After the call, Pataki raced to an appearance on CNBC to further push his anti-online gaming stance.
“It’s my interest to prevent online gambling from exploding across this country,” Pataki told host Sara Eisen. “I think it will have a tremendous impact on families. It will have a negative impact on jobs.”
The real question is if anyone is listening.
Capitol Hill shows no signs of acting on two bills that would legalize and federally regulate some forms of online gaming. A bill draft floating through the House of Representatives calling for a federal ban can’t find a sponsor.
The three states offering online wagering aren’t filling the drop boxes with revenue. New Jersey’s six online casinos produced just less than $9.5 million in January, far below analysts’ projections of $12 million to $15 million a month.
Unless other states legalize online gaming, the activity won’t be profitable.
That’s not stopping Adelson and his coalition from frightening the masses.
The group unleashed its first Web advertisement, an 80-second spot that highlighted the FBI’s warning of criminal networks using gambling websites for illegal acts.
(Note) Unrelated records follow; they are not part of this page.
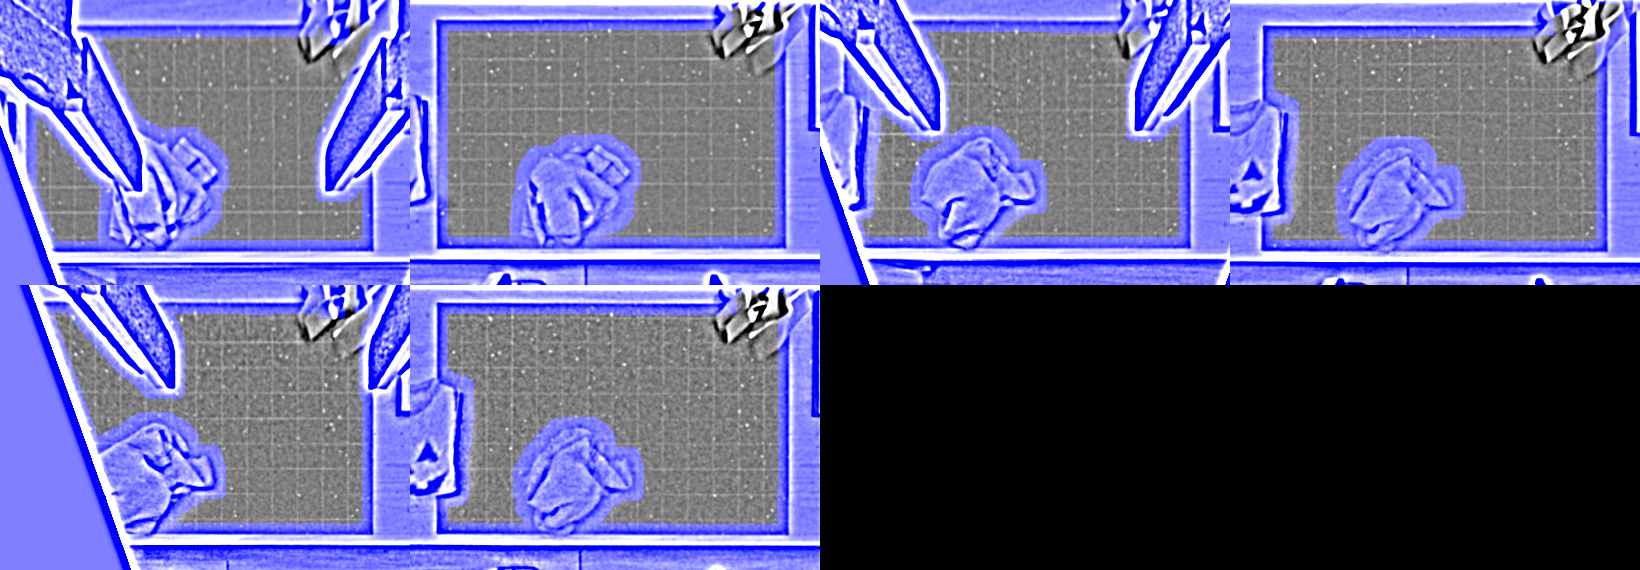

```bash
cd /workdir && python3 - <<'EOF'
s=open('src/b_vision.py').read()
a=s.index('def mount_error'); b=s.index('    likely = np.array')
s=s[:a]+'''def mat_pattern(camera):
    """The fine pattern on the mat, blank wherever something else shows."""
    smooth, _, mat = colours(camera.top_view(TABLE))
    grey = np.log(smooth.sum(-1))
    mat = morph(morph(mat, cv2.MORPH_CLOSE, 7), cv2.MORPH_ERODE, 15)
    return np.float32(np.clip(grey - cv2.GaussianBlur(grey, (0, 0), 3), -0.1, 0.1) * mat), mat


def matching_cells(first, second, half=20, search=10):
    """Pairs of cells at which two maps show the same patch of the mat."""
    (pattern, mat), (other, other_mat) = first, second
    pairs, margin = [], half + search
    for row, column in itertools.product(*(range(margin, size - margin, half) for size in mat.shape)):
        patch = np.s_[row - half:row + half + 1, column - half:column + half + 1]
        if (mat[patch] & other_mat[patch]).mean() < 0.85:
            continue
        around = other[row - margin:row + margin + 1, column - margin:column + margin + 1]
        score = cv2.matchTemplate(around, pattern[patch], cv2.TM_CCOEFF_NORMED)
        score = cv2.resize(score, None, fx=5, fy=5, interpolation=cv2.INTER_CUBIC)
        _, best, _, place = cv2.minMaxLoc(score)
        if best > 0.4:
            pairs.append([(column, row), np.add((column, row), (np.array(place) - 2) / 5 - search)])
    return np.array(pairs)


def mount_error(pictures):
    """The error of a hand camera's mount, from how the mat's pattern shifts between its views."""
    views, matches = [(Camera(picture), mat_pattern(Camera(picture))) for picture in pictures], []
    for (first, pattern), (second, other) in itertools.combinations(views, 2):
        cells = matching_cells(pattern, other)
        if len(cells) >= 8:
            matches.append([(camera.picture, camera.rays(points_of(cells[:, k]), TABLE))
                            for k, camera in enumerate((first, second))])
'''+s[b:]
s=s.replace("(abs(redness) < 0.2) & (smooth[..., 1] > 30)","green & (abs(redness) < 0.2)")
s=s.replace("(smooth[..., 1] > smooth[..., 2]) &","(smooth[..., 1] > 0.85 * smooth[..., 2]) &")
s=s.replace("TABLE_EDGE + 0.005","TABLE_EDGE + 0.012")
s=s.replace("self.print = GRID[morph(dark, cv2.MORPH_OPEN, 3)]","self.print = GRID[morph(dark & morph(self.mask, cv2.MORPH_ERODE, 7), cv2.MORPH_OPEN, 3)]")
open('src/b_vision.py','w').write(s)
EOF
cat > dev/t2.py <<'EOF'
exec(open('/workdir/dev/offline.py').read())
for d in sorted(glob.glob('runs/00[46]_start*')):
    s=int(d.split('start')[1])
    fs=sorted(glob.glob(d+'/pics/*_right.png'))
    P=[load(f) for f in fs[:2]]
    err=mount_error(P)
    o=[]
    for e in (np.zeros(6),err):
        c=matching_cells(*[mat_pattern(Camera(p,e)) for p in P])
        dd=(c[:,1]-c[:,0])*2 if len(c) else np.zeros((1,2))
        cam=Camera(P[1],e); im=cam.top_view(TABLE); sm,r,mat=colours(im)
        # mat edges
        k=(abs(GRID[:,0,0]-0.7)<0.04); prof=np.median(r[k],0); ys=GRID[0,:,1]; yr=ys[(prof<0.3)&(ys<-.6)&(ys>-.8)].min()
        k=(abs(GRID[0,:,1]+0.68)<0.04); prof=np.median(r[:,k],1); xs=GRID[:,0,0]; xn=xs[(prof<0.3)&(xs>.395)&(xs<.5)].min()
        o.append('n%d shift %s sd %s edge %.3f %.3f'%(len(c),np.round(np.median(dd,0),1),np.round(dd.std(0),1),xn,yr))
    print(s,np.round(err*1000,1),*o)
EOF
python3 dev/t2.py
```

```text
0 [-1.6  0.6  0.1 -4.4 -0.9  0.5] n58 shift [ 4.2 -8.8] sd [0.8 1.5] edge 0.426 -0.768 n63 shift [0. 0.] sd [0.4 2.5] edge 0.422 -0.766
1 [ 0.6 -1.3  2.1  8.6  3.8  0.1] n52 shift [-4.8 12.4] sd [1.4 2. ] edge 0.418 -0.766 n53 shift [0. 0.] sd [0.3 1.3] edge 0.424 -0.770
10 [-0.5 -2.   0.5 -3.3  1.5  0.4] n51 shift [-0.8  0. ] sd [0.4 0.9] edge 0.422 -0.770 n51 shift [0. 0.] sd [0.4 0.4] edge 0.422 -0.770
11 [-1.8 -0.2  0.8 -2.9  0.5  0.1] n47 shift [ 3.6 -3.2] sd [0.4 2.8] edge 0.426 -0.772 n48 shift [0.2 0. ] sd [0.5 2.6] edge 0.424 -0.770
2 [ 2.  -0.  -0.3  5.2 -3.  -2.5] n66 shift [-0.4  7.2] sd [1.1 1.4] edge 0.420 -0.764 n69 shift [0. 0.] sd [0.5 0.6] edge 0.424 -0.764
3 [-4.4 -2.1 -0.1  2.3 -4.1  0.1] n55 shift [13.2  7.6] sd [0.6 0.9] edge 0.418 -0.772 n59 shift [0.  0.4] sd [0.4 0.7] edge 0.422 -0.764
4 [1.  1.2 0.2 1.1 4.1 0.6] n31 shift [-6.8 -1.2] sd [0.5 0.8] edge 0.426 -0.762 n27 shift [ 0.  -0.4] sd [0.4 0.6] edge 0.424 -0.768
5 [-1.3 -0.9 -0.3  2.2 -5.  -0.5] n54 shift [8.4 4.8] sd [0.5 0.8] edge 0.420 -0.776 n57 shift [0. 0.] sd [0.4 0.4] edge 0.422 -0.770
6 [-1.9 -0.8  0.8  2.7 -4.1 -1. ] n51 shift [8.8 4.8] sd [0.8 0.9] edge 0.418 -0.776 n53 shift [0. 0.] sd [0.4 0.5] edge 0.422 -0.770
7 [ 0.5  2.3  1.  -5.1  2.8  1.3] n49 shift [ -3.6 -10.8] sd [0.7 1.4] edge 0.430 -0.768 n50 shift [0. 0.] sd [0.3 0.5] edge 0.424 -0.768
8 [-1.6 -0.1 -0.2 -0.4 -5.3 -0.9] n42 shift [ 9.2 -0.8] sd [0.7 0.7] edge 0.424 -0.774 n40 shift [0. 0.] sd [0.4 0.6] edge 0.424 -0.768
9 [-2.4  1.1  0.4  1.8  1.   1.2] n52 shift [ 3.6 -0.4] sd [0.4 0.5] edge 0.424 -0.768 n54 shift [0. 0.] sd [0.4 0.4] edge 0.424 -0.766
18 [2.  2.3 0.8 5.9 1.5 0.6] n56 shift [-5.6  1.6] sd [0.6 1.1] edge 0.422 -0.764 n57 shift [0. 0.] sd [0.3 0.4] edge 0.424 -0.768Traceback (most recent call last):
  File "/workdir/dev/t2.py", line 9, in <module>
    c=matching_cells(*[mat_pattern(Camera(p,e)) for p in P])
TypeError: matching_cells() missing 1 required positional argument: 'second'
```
The message was somewhat of a cross between the awful Ben Affleck-Justin Timberlake movie “Runner, Runner” and “Reefer Madness,” the ’30s-era propaganda film that melodramatically exploited the dangers of marijuana use.
“Reefer Madness” is a cult classic because of its absurdity, especially today as states move to legalize the drug for medical and recreational use.
Unless the coalition comes up with more than scare tactics, its arguments will be just as ineffective.